MetaMask has launched Agent Wallet, a self-custodial infrastructure product built to let autonomous AI agents interact with decentralized finance protocols under user-defined security limits. The product entered an Early Access Program on June 8, with a wider public rollout planned for later this summer, making AI-controlled on-chain activity a formal product category inside MetaMask’s wallet stack.
The launch addresses one of the clearest risks in agent-based crypto trading: blind-signing. Instead of giving an AI agent direct access to private keys, Agent Wallet routes automated actions through a controlled environment where users define permissions, spending limits and escalation rules, preserving human oversight over machine-speed execution.
MetaMask Targets the Blind-Signing Problem
Agent Wallet uses a command-line interface designed to connect with AI agent frameworks including OpenAI Codex, Anthropic’s Claude Code and Hermes Agent. The wallet supports Ethereum Virtual Machine-compatible chains such as Ethereum, Arbitrum, Base and Polygon, as well as the Hyperliquid network, giving developers a broad execution surface for AI-assisted DeFi workflows.
Unlike traditional wallets, the product applies mandatory security checks to every transaction. Automated actions pass through MetaMask’s existing security stack, including transaction simulation, Blockaid-powered threat scanning and Clear Signing, so users can review human-readable transaction details before execution risk becomes irreversible.

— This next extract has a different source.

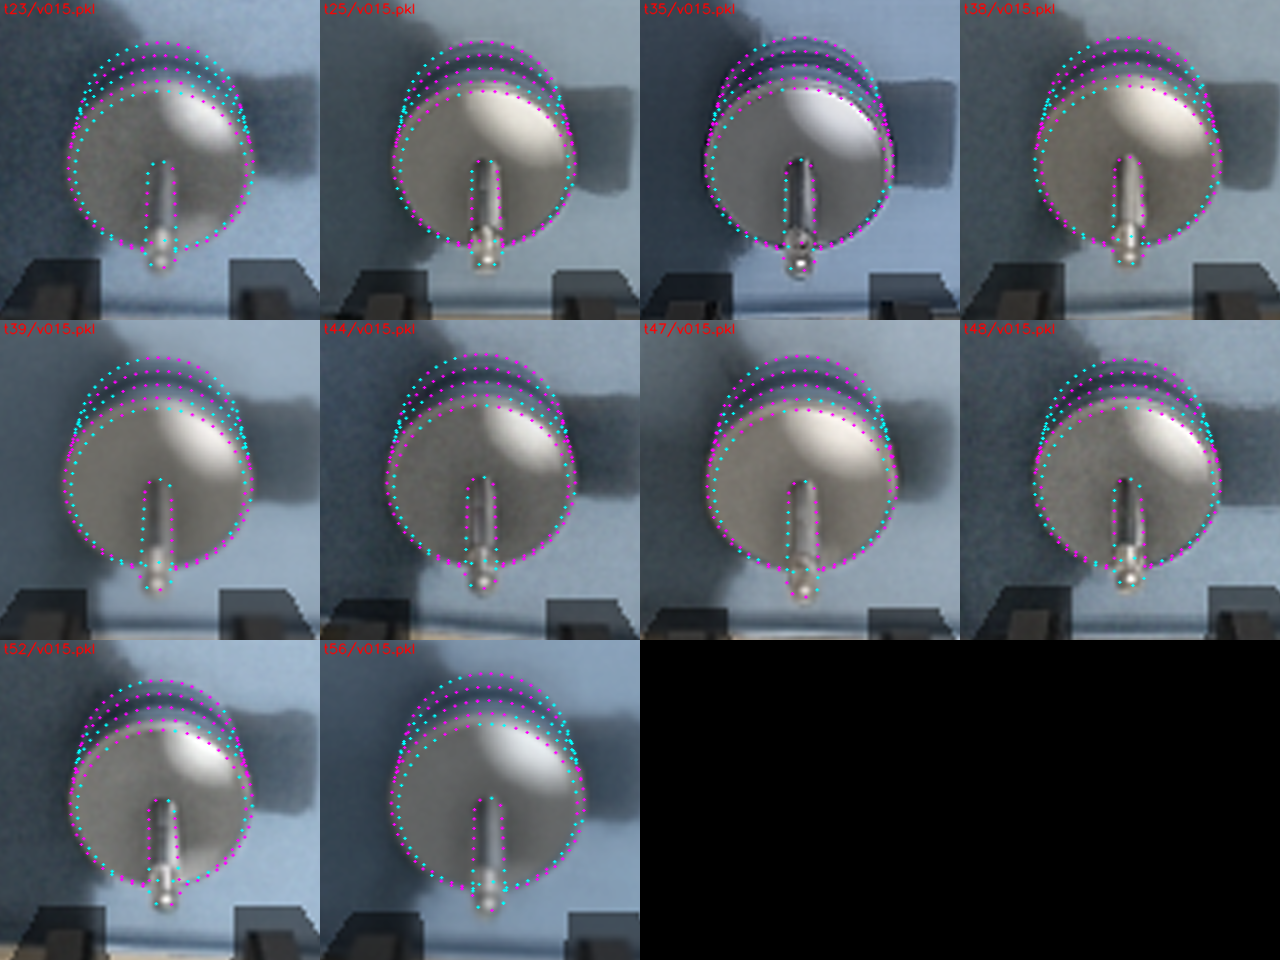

MetaMask has built the product around two operational settings. Guard Mode, the default option, lets users set daily spending limits and protocol allowlists, while any transaction that exceeds those limits or receives a suspicious risk flag requires manual two-factor authentication before it can proceed, creating a permissioned operating model for autonomous agents.
Beast Mode gives agents more room to operate independently, but it does not remove the security layer entirely. Even in the less restrictive setting, MetaMask still requires manual approval for transactions identified as potentially malicious by its scanning infrastructure, keeping a final human approval gate for high-risk activity.
The wallet also ties approved transactions into MetaMask’s Transaction Protection program. Transactions deemed safe by the system are covered for up to $10,000 in monthly protection against specific losses, adding a risk-mitigation layer for users experimenting with automated DeFi execution.
Private Keys Stay Inside Isolated Infrastructure
Agent Wallet uses Cubist’s trusted execution environment technology to secure the signing process. The hardware-isolated enclave is designed to keep private keys protected during transaction signing, preventing both MetaMask and its parent company, Consensys, from accessing user key material, which reinforces self-custody as the product’s central security premise.
That architecture places Agent Wallet in the broader industry push toward clearer signing standards. By pairing isolated key management with Clear Signing, MetaMask is trying to reduce the risk that users or agents approve opaque transaction prompts, a recurring source of losses in crypto and a critical weakness for automated wallet activity.
“If the first generation of trading agents normalizes giving away your keys, we’ll be rebuilding the custodial mistakes crypto spent a decade escaping,” said Zhen Yu Tong, Senior Director of Product at MetaMask, in the announcement. The statement captures the strategic tension between automation and self-custody that Agent Wallet is trying to resolve.
MetaMask’s move also lands as crypto infrastructure providers invest more heavily in AI-native trading systems. Aptos recently committed $50 million to autonomous agent trading and storage systems, while Ethereum co-founder Vitalik Buterin has previously noted that AI-assisted verification could reduce the attack surface for smart contracts, giving Agent Wallet a timely market context beyond MetaMask’s own ecosystem.
For now, access remains limited. Agent Wallet is restricted to roughly 200 users in the Early Access Program, with developers and users able to apply through MetaMask’s official website before the broader release later this season, leaving the first production test concentrated among a small group of early participants.
The immediate takeaway is that MetaMask is not simply adding another wallet feature. It is building a controlled execution layer for AI agents in DeFi, where autonomy is possible but bounded by transaction scanning, spending rules, allowlists and human approval triggers, making secure agent-driven trading the core product thesis.